The Darjeeling Limited English Movie

Feature Film | 2007
Critics:
Apr 27, 2008 By Subhash K. Jha


Maybe this one didn't mean to insult our intelligence. But if you are an Indian, familiar with India's topography, culture and sexual mores, you are bound to be deeply offended by the way director Wes Anderson thrusts his Westerner's wacky perceptions of the mythic Indian heat and dust in a perverse and peculiar passage to India undertaken by three estranged brothers 'finding themselves' and their brotherly brotherhood.


The mood of narration often borders on the burlesque. No one laughs. But you know that the writers see a secret joke in our hectic hinterland. And sure enough, the Indian characters barring Irrfan Khan, who in his brief grief role of a bereaved father brings an unscheduled dignity to Anderson's jaundiced view of India, are treated as coloured caricatures.


The train that takes the trio of brothers through the 'real' India is teeming and steaming with turbaned Sardarjis. Obviously to the Western eye no Indian is complete without headgear.


The orderlies in their colour-co-ordinated turban and other archaic headgear -- when was the last time you saw a man in a turban on a train chugging from some undefined Indian hill station to an equally indeterminate sand swept Rajasthani terrain? -- look like they've seen 'waiter' days.


Welcome to an India still ruled by the gora log (Britons).

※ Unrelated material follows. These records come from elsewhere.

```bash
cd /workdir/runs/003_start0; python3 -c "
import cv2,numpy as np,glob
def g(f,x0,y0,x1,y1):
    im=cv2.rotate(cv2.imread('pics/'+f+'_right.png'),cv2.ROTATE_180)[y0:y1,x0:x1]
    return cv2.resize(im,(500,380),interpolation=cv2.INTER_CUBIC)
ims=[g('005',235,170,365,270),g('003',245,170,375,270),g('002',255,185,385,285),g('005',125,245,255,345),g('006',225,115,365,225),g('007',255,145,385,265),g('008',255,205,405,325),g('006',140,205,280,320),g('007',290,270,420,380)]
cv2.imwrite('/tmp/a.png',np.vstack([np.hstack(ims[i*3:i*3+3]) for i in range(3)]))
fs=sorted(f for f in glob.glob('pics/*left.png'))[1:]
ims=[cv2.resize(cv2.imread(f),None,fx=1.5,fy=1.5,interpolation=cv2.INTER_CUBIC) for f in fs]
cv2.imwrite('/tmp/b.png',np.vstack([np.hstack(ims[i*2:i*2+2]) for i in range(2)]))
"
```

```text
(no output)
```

Anderson's Brothers Grim - played by Owen Wilson, Adrien Brody and Jason Schwartzman - are caricatures. Each one defines a certain craving for life. Though the only brother who is actually able to define that craving with any semblance of clarity is Schwartzman who gets into the locomotive loo with the chief stewardess (played by one Amara Karan) for a bit of a bumpy ride beyond the train's chug chug.


What do these guys want?


It's not just the characters who are confused by their cultural displacement, albeit temporary. The topography seems sinfully disoriented. The 'airport' at the end, with a temple attached to it, looks like a bustling shopping mall and the protagonists, to the end, look like they've seen 'batter' days.


The joke, if you must know, is on the film and its trio of laconic protagonists whose humourless voyage takes them through the most superficial tourist areas of the Oriental experience you've ever encountered since Peter Sellers went to that periodic party.


The train journey that occupies a central attraction in the narration is undertaken in a spirit of incredulity rather than exploration. The natives look like brown-crusted legacies of E.M. Foster's view of colonial India done in a spirit that M.M. Kaye would've probably called "The Farce Pavilion".


See "Darjeeling Limited" only to find out what the average Western filmmaker still thinks of India. And this one is very average.


Yes, there's even a snake, though no charmers around.